About: Leicester General Hospital

(as the patient),

I came in to Leicester General Hospital on a Monday night due to severe pain from a cyst on my left ovary. I was seen by a doctor after five hours of waiting. She advised that I would need to stay in ward 31 for a scan and that she would draw up a chart of painkillers for me to help with the pain I was suffering. I went to bed and was given painkillers. I was told to eat, then another nurse came while I had a half eaten apple in my hand. She told me that I was not to eat. I then tried to sleep, but couldn't due to being extremely cold. I got up FOUR times to ask for a blanket from the nurses. This was not provided and I eventually fell asleep shivering under my coat. In the morning, I was refused food and drink and kept awaiting my scan. I was also refused the medication I needed to control the pain I was in.
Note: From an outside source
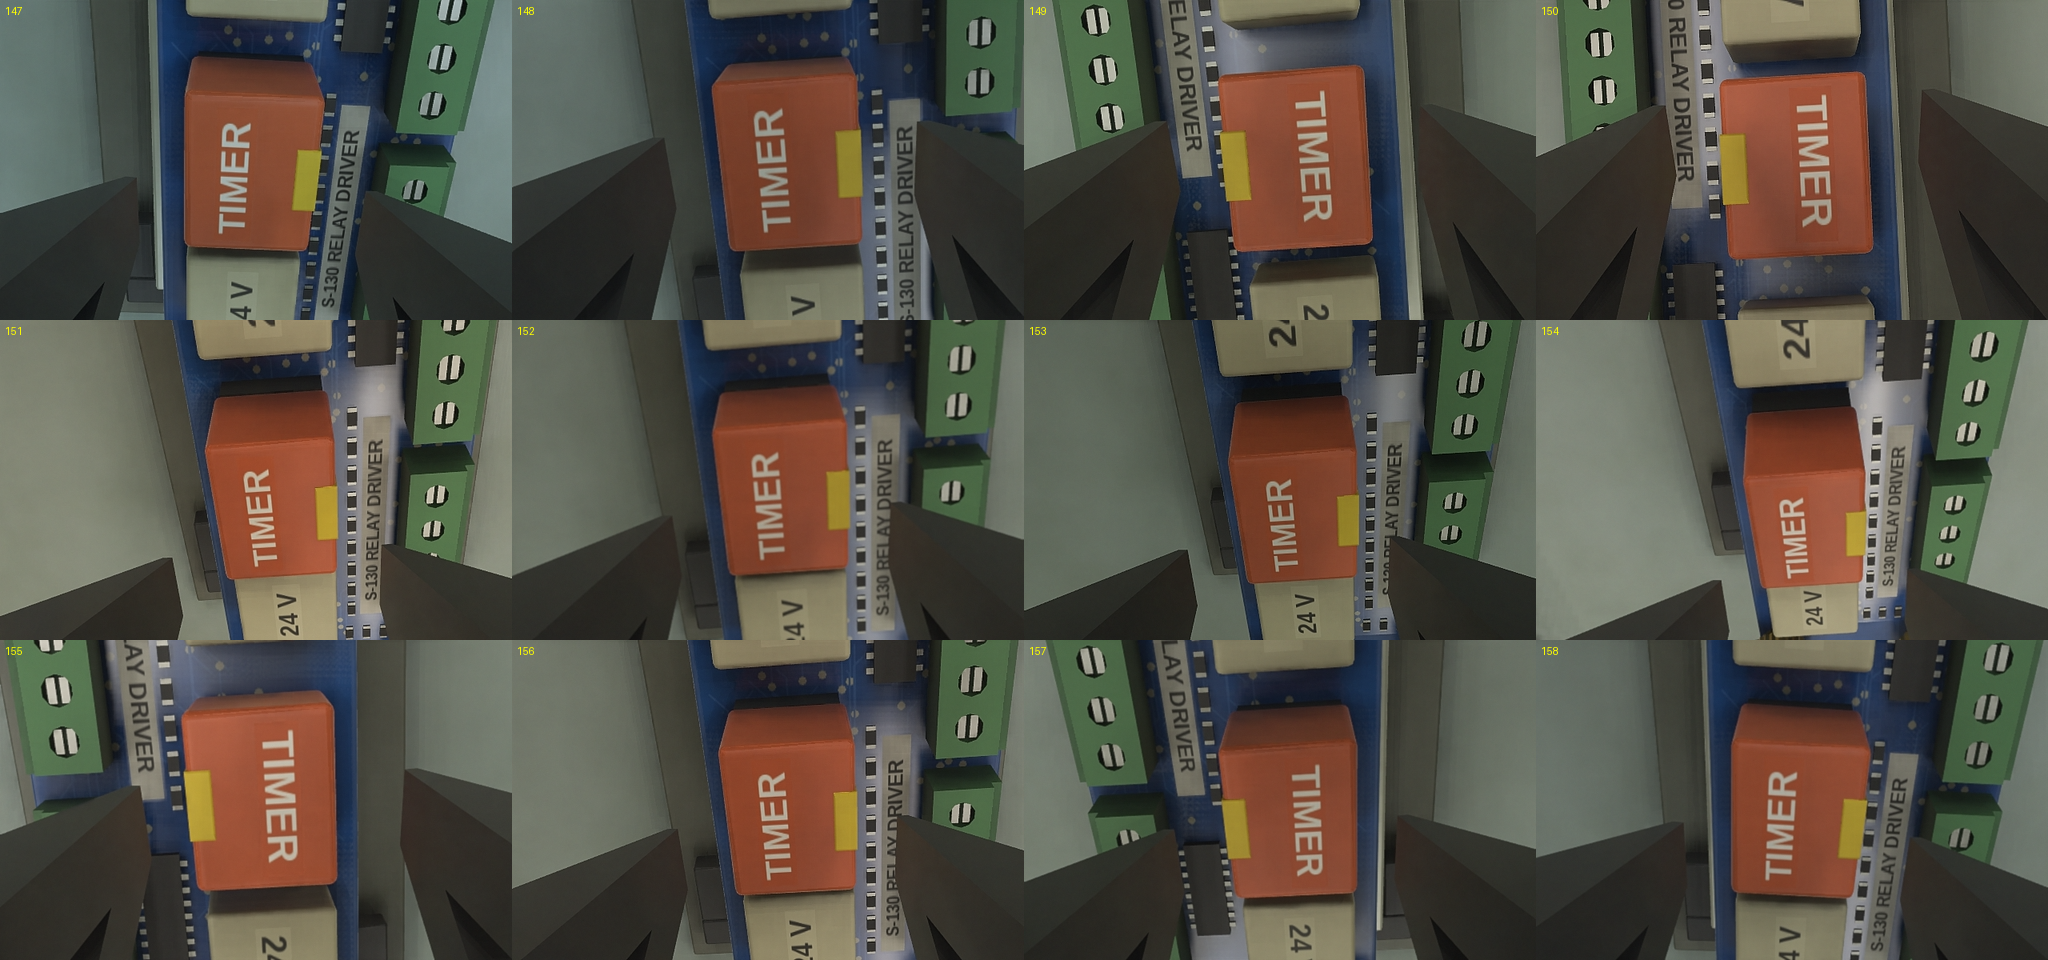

How did this refusal take place? Well, every single time I struggled up to the nurses station to ask for it, I was told to go back to my bed and wait for it to be brought to me. Take note of this, because it was an unbelievably common occurrence. My walking was severely impaired due to the pain I was in and the number of times I slowly struggled up to the nurses station after hours of waiting, usually to have to sit on the floor as I was unable to stand only to then be ignored by several nurses and doctors who refused to answer the simple questions, what are you doing with me? and when will somebody come to me with pain relief? The pain relief was supplied sporadically, but in no possible way was it supplied promptly and many us on the ward were allowed to feel the full effects of our pain medication wearing off hours before fresh medication was supplied. I am no idiot and I am now and was then well aware of the importance of keeping pain medication constantly topped up to appreciate the full effect.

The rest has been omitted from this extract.